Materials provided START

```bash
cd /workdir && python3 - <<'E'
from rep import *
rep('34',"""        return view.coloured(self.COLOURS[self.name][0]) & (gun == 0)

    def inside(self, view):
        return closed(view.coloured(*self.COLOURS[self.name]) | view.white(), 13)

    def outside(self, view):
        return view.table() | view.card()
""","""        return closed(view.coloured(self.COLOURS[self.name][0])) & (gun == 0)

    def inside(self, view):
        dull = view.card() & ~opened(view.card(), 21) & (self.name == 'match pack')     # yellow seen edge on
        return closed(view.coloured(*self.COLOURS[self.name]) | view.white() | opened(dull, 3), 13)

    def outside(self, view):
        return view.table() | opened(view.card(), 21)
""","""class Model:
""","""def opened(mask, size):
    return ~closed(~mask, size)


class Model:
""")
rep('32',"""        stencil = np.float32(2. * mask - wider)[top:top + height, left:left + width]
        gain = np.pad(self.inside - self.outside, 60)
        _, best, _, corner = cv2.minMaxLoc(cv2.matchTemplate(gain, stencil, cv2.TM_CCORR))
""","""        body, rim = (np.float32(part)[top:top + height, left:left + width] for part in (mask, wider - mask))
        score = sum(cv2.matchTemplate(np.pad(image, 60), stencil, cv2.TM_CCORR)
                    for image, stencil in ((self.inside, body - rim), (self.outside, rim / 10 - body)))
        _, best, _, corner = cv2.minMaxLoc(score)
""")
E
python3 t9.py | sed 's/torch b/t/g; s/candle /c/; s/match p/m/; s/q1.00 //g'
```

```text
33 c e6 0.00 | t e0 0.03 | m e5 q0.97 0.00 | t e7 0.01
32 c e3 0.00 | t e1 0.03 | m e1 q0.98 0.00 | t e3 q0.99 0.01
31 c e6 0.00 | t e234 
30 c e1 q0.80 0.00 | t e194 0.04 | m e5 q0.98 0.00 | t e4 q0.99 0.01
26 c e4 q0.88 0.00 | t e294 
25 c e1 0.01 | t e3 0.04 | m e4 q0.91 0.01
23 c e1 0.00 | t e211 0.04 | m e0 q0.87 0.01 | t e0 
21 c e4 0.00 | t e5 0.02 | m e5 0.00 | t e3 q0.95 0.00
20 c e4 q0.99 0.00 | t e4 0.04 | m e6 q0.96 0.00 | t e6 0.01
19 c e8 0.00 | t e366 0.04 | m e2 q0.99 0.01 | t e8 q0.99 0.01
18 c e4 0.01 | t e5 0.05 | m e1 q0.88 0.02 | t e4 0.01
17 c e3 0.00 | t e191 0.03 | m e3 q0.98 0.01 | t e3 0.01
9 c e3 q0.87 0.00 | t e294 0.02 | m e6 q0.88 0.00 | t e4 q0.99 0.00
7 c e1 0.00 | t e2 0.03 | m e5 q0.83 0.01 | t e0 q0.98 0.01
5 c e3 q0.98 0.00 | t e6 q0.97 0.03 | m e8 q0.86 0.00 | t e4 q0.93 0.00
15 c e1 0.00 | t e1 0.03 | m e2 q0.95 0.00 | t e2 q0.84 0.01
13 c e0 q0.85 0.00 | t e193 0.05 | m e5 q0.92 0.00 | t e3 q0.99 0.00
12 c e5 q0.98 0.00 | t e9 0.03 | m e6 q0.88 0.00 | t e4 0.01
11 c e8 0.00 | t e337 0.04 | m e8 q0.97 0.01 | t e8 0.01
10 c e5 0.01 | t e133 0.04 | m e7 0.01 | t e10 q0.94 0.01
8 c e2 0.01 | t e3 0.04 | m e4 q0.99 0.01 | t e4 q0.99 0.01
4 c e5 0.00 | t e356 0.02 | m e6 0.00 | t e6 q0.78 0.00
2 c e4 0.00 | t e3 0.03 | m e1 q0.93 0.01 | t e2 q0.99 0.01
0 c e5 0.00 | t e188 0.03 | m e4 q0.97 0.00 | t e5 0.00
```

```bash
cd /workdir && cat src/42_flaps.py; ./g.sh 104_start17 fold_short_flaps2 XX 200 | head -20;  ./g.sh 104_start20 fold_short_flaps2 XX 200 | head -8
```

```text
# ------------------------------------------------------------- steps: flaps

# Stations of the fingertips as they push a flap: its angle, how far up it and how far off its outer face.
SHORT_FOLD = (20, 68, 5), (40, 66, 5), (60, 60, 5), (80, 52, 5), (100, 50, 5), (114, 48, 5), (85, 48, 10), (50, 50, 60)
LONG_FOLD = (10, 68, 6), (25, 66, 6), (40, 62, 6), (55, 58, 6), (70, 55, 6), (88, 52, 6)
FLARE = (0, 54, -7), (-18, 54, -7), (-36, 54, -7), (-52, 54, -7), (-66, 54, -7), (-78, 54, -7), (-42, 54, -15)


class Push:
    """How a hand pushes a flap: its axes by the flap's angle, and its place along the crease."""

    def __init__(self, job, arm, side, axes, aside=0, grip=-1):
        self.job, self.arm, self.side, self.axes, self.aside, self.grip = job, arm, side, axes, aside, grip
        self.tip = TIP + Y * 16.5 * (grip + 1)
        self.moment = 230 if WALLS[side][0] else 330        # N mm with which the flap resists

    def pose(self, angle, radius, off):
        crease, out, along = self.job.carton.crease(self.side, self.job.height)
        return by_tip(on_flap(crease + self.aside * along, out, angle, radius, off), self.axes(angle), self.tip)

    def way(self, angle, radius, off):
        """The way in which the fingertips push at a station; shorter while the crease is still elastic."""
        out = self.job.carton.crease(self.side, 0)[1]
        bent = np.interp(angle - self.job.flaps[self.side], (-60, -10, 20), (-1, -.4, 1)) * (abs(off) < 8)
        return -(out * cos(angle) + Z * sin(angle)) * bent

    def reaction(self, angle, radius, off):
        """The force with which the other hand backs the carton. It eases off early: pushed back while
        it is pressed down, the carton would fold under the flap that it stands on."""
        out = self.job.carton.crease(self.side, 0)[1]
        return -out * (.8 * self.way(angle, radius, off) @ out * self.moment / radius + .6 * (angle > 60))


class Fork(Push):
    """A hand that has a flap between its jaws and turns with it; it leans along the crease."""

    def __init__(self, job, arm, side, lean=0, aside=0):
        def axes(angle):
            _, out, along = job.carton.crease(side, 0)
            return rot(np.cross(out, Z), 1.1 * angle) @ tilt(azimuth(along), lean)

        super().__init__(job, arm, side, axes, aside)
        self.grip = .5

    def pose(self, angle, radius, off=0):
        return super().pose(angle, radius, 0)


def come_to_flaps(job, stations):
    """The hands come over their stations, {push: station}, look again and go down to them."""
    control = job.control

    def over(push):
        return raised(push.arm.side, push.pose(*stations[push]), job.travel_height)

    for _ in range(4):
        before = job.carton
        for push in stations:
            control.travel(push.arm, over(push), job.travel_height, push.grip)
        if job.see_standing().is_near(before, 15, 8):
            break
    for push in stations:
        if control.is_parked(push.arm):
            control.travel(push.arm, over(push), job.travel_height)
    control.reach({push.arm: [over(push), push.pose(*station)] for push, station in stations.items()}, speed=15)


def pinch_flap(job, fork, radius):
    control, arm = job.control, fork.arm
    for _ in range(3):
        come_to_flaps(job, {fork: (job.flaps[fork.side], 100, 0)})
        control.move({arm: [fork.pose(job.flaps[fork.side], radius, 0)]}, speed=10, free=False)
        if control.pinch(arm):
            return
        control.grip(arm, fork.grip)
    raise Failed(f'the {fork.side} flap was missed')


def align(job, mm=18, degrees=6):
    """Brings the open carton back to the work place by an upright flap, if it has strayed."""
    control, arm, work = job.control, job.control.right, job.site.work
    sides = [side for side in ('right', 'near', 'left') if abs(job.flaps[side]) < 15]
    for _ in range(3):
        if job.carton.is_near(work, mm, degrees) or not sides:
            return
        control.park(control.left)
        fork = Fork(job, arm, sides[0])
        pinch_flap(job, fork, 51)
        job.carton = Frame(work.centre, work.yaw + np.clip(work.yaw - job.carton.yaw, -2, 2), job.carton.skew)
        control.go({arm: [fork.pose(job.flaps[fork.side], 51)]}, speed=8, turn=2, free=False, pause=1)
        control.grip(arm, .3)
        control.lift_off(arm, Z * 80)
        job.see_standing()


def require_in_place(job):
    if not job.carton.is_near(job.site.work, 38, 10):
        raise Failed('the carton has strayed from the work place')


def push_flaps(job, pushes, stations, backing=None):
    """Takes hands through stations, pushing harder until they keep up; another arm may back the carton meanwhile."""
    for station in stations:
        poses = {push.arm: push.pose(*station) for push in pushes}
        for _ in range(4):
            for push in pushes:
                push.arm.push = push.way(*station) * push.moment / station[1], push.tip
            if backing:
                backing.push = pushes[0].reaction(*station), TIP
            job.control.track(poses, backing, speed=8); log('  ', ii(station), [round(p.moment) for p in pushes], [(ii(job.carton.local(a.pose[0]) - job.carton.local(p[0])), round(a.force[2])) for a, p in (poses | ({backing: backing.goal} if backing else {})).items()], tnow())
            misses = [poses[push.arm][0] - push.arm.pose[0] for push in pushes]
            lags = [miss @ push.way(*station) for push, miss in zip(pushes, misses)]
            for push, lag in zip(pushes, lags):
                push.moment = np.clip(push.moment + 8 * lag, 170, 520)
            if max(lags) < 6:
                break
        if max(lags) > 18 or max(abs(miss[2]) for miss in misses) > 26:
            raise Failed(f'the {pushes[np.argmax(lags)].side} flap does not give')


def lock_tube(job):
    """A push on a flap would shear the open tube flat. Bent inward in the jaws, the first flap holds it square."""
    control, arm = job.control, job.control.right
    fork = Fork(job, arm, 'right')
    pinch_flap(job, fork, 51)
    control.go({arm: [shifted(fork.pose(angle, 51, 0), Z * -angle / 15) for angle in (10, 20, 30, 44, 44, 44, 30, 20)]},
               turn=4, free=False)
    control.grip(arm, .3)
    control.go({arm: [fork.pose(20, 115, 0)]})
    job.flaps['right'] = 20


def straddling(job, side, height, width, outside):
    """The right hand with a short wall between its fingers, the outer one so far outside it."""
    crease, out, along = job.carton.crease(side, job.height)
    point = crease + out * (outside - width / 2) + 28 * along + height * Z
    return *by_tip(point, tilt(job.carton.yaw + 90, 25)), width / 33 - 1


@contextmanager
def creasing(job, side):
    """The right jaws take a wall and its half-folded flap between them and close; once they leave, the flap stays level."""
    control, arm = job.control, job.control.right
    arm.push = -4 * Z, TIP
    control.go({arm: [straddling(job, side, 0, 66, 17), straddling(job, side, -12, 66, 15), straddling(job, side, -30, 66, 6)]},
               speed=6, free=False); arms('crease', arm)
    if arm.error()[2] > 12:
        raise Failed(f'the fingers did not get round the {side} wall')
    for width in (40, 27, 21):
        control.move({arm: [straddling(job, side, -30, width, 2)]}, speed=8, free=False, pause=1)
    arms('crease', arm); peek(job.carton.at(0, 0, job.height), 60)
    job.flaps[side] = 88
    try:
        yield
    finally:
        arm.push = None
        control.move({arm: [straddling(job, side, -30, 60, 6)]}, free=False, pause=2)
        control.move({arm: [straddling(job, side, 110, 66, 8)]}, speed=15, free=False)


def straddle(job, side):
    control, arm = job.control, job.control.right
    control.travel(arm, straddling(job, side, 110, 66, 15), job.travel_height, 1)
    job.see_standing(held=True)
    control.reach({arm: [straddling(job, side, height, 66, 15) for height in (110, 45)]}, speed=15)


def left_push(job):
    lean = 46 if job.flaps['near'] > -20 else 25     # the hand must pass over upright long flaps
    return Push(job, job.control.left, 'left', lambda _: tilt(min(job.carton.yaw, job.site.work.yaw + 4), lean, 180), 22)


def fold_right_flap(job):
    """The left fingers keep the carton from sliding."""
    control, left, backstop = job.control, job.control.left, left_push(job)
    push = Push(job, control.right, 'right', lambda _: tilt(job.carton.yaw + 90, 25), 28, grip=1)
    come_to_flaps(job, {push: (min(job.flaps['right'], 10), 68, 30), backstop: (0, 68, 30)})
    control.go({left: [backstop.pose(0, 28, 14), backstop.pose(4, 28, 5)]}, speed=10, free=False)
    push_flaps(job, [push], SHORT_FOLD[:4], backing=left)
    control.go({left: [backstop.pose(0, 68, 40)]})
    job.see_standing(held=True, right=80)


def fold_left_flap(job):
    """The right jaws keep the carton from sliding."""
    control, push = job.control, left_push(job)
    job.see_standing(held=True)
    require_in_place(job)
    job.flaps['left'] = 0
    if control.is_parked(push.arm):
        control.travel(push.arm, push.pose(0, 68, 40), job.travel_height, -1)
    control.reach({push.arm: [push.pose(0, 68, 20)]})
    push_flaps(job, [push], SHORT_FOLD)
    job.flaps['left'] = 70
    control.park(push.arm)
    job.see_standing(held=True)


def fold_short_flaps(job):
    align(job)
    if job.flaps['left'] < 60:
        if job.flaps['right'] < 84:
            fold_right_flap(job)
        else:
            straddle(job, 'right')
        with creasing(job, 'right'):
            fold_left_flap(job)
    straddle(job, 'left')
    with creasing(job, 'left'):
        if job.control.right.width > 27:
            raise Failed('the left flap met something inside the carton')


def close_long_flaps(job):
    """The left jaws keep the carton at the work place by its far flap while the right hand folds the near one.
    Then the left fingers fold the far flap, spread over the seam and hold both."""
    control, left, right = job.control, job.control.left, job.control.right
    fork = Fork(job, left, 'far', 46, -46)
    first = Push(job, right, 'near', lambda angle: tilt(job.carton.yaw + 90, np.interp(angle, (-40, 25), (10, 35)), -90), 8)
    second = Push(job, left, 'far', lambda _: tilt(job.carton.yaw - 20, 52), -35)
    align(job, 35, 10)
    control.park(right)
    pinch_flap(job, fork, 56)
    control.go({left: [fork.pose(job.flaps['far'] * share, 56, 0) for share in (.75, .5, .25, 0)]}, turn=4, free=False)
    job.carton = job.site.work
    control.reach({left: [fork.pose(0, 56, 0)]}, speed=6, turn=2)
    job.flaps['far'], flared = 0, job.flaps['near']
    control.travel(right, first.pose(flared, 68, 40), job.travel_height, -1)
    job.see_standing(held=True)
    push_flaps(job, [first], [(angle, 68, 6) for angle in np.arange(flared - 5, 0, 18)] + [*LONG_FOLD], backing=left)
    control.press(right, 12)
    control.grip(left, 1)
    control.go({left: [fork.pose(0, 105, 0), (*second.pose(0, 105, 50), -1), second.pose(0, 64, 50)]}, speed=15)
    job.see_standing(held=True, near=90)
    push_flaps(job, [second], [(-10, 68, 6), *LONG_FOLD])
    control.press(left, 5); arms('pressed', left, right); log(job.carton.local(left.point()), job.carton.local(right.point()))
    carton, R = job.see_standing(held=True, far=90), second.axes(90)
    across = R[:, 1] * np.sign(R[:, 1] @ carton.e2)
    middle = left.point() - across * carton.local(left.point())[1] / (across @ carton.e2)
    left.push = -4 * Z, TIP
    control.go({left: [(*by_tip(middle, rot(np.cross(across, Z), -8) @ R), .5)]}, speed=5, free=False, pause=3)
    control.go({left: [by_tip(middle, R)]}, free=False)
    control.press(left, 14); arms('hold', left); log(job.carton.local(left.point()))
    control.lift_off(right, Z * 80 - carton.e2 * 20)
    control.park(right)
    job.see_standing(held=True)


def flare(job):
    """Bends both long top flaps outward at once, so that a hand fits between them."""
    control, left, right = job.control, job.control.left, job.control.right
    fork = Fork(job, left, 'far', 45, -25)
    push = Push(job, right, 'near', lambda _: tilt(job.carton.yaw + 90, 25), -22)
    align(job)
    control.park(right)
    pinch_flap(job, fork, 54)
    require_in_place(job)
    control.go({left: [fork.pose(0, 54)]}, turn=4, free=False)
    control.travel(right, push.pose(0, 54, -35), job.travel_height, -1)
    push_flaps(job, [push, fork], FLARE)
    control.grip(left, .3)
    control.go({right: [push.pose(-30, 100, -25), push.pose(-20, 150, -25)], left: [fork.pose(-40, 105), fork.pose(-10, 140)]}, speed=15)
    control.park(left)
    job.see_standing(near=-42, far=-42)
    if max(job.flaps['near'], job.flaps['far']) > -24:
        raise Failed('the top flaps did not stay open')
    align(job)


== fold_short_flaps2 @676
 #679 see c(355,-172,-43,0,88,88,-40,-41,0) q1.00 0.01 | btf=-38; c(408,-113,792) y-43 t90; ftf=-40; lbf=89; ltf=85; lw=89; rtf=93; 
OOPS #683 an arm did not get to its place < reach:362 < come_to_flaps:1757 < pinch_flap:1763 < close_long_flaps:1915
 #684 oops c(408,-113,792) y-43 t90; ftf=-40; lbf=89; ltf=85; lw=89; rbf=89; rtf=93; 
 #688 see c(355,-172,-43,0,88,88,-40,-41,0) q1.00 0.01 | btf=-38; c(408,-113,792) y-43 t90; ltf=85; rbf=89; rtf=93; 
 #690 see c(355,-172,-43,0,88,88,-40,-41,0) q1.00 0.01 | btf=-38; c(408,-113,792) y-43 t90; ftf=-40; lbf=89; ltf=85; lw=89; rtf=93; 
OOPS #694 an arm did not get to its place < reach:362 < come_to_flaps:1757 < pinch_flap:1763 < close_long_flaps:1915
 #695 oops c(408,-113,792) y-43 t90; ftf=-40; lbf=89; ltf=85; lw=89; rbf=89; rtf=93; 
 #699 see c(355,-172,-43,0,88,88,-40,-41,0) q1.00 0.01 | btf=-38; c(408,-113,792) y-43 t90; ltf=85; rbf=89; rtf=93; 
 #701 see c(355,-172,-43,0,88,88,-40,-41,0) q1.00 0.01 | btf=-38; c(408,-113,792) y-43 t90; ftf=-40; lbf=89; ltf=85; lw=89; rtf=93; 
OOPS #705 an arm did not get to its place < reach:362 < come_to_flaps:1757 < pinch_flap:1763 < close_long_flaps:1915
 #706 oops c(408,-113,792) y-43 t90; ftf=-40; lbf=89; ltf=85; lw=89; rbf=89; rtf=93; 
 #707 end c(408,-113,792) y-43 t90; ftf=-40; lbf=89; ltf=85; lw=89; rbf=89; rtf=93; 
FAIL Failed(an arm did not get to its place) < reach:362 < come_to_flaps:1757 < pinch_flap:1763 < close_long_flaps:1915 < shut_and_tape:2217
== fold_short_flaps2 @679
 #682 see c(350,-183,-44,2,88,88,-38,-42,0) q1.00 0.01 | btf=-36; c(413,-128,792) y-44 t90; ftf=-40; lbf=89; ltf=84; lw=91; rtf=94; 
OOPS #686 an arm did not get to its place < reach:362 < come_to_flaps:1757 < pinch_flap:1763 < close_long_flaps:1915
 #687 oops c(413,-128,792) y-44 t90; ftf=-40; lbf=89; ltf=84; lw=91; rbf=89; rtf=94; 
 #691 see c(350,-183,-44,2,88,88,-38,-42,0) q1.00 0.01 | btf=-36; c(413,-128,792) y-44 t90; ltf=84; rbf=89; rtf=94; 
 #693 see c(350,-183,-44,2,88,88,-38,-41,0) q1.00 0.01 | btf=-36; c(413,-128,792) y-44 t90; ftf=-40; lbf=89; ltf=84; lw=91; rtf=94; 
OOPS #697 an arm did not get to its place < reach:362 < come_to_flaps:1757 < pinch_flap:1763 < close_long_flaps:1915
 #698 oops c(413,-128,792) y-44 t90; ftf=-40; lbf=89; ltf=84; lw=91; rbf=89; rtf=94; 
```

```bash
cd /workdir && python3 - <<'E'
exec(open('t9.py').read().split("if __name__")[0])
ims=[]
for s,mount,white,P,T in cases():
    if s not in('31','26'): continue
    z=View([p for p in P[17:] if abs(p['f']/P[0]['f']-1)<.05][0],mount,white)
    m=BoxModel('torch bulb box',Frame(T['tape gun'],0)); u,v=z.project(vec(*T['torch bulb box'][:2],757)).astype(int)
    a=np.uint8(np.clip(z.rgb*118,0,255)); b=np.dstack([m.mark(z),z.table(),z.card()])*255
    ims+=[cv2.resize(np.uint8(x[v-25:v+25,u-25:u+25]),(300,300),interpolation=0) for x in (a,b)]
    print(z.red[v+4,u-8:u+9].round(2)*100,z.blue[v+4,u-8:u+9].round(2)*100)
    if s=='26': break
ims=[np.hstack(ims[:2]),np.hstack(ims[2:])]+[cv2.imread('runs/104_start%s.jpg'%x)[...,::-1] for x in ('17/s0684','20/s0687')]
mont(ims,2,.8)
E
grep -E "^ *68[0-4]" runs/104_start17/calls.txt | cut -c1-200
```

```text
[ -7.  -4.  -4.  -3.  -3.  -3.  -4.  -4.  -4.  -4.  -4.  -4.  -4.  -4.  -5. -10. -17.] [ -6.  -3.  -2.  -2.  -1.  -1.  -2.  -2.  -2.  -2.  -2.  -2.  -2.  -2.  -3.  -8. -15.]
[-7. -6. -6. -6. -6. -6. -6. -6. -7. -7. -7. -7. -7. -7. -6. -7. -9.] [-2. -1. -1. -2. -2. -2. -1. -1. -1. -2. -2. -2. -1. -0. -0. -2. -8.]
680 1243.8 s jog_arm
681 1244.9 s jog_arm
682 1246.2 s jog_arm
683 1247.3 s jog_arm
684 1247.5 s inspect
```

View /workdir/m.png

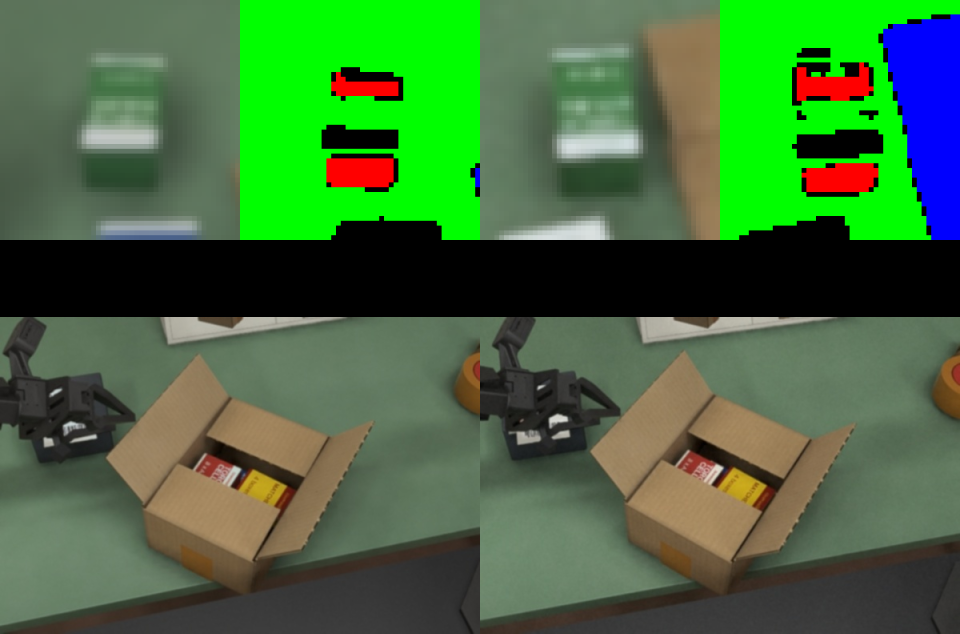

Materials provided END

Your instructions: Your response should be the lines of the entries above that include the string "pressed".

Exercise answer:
        it is pressed down, the carton would fold under the flap that it stands on."""
    control.press(left, 5); arms('pressed', left, right); log(job.carton.local(left.point()), job.carton.local(right.point()))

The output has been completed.